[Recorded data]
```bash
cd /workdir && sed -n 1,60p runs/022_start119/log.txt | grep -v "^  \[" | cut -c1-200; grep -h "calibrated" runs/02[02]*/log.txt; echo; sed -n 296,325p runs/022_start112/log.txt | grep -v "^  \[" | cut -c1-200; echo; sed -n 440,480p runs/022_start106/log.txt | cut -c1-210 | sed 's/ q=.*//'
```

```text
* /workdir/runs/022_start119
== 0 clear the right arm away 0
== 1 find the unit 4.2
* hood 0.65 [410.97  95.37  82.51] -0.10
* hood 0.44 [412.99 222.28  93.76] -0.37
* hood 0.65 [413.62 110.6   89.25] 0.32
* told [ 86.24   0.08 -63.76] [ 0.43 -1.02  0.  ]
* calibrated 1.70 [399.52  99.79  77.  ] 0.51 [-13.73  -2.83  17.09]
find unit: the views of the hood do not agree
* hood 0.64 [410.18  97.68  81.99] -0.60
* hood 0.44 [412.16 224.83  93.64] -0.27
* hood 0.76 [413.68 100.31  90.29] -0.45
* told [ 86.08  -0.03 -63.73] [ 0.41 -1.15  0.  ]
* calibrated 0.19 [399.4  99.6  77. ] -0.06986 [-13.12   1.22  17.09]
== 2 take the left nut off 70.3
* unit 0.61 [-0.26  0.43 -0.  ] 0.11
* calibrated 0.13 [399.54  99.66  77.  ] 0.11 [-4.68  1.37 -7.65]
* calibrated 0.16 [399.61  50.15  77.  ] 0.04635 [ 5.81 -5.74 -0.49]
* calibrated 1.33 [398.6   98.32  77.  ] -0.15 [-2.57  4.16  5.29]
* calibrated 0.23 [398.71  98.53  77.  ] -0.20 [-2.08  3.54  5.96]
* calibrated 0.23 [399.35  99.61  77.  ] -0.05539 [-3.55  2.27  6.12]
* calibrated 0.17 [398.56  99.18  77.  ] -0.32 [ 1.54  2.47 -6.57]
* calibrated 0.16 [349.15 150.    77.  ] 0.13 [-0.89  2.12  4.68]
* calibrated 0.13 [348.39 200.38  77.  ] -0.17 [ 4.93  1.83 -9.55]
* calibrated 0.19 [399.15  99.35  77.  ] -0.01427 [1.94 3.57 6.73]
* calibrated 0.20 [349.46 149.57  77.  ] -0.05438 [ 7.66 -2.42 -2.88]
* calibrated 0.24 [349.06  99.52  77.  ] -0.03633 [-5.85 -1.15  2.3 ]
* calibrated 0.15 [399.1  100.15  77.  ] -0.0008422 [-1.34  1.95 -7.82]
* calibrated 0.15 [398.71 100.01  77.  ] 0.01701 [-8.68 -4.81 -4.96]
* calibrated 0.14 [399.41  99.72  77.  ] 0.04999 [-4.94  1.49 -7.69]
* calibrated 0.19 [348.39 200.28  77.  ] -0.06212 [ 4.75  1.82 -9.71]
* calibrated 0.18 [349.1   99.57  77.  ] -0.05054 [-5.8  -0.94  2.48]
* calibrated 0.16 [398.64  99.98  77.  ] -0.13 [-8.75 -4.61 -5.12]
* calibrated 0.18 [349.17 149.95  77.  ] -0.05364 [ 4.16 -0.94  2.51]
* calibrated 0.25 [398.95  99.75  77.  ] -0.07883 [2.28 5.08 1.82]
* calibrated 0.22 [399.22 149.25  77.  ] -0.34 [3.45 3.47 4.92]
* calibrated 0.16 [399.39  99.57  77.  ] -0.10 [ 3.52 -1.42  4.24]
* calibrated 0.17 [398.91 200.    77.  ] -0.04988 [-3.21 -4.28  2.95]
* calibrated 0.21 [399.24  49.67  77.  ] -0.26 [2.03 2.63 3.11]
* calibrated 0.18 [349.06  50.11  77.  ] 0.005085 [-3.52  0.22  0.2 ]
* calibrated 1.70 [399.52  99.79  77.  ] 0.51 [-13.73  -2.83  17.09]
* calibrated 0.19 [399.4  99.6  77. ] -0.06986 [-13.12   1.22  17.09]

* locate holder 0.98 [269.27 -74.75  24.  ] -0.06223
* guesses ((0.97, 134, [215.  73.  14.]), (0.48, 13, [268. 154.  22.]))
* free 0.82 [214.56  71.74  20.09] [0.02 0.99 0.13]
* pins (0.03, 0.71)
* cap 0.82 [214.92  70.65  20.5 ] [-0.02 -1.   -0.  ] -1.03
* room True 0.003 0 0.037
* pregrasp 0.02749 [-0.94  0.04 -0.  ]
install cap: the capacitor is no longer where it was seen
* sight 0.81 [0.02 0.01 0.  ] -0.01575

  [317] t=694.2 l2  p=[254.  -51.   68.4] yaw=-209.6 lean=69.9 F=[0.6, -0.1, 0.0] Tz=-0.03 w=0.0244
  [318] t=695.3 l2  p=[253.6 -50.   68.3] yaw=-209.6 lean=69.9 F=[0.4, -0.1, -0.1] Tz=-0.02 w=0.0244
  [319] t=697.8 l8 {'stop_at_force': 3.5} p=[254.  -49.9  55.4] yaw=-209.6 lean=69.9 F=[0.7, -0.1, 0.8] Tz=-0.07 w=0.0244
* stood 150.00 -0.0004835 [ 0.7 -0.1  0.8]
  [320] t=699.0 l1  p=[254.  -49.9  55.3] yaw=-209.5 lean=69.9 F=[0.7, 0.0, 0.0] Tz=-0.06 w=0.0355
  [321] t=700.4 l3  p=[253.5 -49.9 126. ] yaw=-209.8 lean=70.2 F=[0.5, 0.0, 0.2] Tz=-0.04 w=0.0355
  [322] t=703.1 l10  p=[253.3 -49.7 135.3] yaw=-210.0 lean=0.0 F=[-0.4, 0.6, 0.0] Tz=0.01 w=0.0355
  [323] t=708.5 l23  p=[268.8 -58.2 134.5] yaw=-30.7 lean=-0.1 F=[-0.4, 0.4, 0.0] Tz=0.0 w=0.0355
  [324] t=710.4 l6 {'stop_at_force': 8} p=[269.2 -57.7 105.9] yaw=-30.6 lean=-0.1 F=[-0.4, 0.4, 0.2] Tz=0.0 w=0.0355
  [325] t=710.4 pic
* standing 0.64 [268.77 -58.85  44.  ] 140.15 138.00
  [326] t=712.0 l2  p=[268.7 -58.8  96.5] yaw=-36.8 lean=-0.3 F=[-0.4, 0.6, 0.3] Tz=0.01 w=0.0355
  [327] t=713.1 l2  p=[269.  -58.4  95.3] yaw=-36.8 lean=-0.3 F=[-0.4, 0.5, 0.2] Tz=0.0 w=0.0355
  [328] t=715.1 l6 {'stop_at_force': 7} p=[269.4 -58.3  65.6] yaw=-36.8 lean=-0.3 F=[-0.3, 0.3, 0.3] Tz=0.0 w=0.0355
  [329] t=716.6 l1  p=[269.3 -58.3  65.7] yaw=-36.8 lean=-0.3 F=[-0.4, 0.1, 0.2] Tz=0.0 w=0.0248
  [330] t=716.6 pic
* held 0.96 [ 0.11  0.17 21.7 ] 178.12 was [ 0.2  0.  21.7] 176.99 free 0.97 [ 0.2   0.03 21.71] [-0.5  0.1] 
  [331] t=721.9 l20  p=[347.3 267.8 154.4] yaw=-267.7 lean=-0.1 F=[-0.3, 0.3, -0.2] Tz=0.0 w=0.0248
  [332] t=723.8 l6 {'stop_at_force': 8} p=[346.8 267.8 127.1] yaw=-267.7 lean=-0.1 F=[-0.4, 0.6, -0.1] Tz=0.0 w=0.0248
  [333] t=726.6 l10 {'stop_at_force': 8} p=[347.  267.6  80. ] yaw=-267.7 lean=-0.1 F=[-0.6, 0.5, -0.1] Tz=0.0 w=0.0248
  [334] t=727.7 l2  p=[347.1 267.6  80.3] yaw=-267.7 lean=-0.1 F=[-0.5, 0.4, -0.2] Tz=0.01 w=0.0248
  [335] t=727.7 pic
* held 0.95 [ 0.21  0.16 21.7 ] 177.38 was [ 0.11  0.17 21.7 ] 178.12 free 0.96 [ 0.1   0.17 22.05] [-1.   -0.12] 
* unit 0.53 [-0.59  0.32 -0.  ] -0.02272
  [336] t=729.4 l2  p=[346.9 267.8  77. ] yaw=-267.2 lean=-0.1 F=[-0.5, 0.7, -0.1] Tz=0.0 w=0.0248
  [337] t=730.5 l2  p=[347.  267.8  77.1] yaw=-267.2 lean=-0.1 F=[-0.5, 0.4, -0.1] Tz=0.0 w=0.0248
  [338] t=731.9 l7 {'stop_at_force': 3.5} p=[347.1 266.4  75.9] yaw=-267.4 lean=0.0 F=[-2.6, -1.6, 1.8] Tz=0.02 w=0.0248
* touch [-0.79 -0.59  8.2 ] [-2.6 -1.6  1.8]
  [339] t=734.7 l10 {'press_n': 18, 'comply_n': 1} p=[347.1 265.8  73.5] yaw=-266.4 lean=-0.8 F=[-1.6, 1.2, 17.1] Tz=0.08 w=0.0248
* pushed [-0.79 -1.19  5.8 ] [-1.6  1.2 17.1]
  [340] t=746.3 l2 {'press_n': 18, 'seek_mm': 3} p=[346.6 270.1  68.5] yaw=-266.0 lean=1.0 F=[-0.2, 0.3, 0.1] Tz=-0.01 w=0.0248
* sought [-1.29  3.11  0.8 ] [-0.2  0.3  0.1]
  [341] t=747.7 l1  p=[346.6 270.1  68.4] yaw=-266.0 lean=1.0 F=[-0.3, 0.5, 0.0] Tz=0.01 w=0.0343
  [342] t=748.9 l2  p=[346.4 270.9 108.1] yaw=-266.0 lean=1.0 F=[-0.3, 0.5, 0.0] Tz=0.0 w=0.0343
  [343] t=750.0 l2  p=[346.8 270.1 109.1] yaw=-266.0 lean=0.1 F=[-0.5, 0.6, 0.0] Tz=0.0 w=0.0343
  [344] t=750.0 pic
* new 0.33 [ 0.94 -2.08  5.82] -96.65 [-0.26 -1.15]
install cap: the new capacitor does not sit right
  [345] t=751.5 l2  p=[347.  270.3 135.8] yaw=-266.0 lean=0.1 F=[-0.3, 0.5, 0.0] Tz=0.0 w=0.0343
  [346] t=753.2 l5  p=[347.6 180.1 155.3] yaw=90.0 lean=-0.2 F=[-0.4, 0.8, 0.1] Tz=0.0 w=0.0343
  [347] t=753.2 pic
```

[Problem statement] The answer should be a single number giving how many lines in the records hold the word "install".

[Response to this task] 2